In recent years, but prior to the decision in Shreck, Colorado appellate courts had addressed the admissibility of several types of proffered expert testimony. The Colorado Supreme Court concluded that “drug courier profile” testimony is inadmissible on the issue of guilt because the profile is too subjective. Salcedo v. People, 999 P.2d 833 (Colo. 2000). In People v. Lafferty, 9 P.3d 1132 (Colo. App. 1999), cert. denied (2000), the Court of Appeals approved testimony by a properly qualified expert to testify why alleged domestic-violence victims might recant and change their stories. The court rejected the defendant’s argument that such testimony amounted to an assertion that the victim’s recantation was a lie and that the victim’s first version was truthful. The court reiterated that such credibility testimony remains improper. The court also noted that the trial court properly instructed the jury as to the limited use it could make of the expert testimony. These decisions may need to be reevaluated in light of Shreck.

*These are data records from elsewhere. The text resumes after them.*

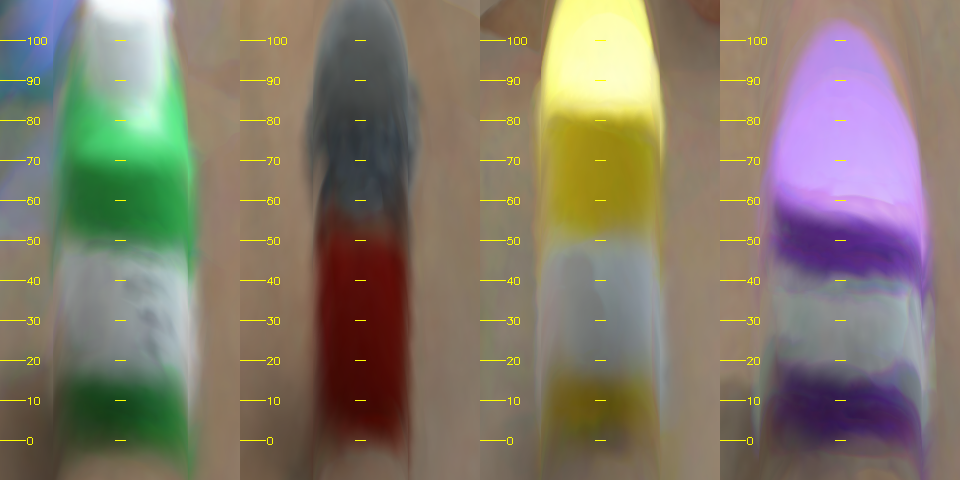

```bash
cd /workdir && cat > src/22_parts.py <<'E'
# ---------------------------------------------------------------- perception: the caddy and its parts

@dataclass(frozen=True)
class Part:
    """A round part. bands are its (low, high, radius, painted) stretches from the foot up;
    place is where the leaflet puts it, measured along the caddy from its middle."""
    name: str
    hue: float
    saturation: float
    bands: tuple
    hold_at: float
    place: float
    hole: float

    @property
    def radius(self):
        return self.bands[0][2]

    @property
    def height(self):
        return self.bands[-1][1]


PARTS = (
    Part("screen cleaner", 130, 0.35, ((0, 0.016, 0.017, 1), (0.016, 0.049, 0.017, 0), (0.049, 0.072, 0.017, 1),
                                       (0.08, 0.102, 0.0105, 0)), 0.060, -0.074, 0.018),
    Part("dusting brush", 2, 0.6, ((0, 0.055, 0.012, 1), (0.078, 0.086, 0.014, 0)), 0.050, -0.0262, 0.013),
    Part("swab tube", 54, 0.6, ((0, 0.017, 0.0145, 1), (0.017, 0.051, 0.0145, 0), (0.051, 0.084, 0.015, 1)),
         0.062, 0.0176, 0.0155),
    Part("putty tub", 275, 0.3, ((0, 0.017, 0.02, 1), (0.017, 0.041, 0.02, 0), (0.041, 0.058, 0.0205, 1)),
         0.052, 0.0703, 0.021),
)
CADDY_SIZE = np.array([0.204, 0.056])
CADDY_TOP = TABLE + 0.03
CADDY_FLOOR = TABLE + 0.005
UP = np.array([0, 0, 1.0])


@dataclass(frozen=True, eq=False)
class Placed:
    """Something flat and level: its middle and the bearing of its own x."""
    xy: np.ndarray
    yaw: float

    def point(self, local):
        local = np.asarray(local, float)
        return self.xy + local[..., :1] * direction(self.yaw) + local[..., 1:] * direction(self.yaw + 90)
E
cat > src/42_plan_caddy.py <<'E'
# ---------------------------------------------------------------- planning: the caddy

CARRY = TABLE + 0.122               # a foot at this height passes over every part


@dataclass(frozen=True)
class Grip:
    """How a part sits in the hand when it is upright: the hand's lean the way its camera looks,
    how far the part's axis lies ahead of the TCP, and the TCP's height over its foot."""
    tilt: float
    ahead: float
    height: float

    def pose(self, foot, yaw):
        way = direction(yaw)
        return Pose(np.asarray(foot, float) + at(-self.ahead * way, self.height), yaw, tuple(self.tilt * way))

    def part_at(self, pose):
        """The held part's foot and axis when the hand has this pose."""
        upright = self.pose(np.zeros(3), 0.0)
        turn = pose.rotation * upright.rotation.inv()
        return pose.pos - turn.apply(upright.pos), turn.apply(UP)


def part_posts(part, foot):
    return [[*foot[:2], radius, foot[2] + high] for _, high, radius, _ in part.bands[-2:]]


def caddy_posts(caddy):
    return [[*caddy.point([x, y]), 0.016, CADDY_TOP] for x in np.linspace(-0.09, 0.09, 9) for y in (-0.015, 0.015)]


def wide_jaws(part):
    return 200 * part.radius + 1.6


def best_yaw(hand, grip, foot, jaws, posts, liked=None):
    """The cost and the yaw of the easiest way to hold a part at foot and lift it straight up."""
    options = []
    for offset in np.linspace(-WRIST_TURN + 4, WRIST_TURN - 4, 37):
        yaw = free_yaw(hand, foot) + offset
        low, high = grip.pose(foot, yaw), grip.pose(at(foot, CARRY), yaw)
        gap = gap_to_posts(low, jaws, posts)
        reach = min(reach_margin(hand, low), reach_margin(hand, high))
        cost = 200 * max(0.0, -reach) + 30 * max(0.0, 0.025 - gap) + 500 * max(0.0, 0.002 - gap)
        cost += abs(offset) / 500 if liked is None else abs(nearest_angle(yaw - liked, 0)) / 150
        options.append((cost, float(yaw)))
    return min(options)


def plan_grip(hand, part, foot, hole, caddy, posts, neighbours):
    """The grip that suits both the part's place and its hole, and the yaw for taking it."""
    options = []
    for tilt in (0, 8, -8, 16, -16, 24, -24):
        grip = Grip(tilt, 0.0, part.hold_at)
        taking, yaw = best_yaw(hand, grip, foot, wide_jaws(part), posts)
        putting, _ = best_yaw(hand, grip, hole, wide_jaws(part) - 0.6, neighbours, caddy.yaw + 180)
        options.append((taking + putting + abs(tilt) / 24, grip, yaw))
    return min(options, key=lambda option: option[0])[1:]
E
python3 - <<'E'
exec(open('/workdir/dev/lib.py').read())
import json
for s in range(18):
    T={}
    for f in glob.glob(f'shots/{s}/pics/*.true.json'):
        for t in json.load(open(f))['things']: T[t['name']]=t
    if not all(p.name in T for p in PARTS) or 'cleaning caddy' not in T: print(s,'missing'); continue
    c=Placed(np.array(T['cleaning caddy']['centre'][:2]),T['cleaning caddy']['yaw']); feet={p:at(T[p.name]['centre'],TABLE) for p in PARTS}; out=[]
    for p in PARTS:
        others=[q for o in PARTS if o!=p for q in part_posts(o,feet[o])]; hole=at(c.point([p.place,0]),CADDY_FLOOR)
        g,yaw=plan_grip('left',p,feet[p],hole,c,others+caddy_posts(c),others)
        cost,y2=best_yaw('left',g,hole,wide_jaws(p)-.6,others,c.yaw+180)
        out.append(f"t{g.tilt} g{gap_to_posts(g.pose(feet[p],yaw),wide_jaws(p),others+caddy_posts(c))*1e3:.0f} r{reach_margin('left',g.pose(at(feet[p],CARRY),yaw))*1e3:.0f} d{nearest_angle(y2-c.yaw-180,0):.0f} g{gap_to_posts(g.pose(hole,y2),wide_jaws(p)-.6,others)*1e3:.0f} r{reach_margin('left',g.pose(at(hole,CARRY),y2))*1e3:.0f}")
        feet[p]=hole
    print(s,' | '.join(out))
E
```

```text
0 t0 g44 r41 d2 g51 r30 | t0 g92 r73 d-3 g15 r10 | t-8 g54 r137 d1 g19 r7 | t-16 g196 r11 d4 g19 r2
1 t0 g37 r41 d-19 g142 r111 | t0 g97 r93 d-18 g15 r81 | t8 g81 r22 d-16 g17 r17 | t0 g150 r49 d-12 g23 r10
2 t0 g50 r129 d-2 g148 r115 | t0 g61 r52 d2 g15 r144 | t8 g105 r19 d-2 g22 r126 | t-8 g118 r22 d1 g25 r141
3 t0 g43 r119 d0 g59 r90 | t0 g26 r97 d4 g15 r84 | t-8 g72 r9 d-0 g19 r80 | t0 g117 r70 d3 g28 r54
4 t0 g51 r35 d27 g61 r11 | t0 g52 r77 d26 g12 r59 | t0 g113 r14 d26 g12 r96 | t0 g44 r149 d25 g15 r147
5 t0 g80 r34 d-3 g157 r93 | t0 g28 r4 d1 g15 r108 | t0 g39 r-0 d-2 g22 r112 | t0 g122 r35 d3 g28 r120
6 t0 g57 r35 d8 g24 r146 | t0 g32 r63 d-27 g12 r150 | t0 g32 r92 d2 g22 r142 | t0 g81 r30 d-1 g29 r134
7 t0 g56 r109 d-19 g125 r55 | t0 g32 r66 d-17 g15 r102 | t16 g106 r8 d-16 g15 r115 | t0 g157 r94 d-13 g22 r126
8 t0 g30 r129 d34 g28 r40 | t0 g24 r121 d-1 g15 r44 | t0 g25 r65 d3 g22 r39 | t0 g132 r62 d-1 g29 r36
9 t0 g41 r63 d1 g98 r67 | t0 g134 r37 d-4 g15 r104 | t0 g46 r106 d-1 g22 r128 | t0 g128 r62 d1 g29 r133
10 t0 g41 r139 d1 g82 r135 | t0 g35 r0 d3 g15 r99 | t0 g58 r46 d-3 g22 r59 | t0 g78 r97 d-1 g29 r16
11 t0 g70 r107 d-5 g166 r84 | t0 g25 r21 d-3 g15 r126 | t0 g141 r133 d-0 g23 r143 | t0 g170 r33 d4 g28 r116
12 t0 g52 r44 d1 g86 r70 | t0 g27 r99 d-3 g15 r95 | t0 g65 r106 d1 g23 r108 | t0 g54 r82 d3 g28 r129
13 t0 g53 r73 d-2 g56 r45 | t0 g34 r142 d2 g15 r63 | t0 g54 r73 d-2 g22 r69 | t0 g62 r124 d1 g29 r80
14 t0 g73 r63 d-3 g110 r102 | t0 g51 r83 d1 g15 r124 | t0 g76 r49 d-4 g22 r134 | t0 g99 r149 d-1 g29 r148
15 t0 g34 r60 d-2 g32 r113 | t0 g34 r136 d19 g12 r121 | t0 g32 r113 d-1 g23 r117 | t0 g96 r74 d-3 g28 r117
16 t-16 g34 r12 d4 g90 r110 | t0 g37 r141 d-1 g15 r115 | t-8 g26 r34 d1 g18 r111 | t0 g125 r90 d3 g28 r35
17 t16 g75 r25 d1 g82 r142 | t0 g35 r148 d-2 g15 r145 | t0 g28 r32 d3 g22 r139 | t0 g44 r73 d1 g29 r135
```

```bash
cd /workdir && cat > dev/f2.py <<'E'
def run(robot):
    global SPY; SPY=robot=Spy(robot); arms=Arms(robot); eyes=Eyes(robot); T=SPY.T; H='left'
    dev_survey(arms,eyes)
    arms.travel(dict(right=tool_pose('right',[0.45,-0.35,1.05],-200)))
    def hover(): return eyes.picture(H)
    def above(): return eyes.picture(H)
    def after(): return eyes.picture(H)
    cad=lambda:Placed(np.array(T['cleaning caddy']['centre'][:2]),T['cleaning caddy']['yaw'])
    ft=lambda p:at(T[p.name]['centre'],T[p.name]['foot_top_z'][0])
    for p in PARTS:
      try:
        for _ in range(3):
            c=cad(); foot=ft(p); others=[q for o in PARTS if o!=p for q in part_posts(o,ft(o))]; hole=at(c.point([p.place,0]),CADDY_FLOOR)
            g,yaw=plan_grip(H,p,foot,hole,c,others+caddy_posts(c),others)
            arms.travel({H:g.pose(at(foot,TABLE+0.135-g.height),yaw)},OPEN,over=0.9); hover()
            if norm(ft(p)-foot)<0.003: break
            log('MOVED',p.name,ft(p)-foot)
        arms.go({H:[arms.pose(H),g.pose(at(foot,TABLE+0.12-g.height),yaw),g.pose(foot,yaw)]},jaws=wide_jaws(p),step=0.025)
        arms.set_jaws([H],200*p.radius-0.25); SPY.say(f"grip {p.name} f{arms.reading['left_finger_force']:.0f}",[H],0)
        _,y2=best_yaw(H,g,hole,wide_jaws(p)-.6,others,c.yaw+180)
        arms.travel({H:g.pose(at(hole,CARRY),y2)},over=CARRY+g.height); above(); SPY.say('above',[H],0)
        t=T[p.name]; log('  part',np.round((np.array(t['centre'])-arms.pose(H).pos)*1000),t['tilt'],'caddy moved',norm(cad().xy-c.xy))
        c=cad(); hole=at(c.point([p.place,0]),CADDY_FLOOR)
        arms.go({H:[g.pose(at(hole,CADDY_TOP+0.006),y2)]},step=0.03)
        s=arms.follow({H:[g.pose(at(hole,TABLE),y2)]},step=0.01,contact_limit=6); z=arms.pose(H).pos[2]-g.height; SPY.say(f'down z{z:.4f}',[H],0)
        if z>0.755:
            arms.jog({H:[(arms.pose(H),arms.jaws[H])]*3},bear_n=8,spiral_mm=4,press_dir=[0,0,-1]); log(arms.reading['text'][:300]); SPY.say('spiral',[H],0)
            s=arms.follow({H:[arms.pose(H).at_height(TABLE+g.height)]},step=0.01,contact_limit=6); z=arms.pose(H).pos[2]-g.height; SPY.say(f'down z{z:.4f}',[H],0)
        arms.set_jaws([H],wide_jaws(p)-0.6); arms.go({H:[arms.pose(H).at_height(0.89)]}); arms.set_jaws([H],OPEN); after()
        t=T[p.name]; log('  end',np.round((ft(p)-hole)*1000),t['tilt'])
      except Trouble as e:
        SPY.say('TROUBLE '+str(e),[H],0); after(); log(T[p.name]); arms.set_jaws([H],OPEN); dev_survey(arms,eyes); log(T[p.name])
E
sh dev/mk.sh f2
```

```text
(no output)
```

In Schultz v. Wells, 13 P.3d 846 (Colo. App. 2000), the Court of Appeals considered proffered engineering testimony about automobile collision experiments with human volunteers offered to prove the threshold of force below which a person probably could not be injured in a rear-end automobile collision. Because the court found that such experiments did not “involve a novel scientific process or device applied to the ‘manipulation’ of physical evidence,” and that the jury need not understand highly technical or obscure scientific theories in order to understand the evidence, it ruled that such testimony was governed by CRE 702, not Frye. Id. at 850. The Court also found that the trial court had not abused its discretion in excluding evidence of gravity forces that apply in daily human activities such as coughing, stepping off a curb, skipping rope, riding in “bumper cars,” or being bumped while sitting in a chair. Pursuant to CRE 403, the trial court had discretion to exclude evidence that was misleading in that it “did not take into consideration the entire mechanical movement of the body during a car collision, in that it did not address forces from other directions and the position of the body at the time of the accident.” Id. at 852.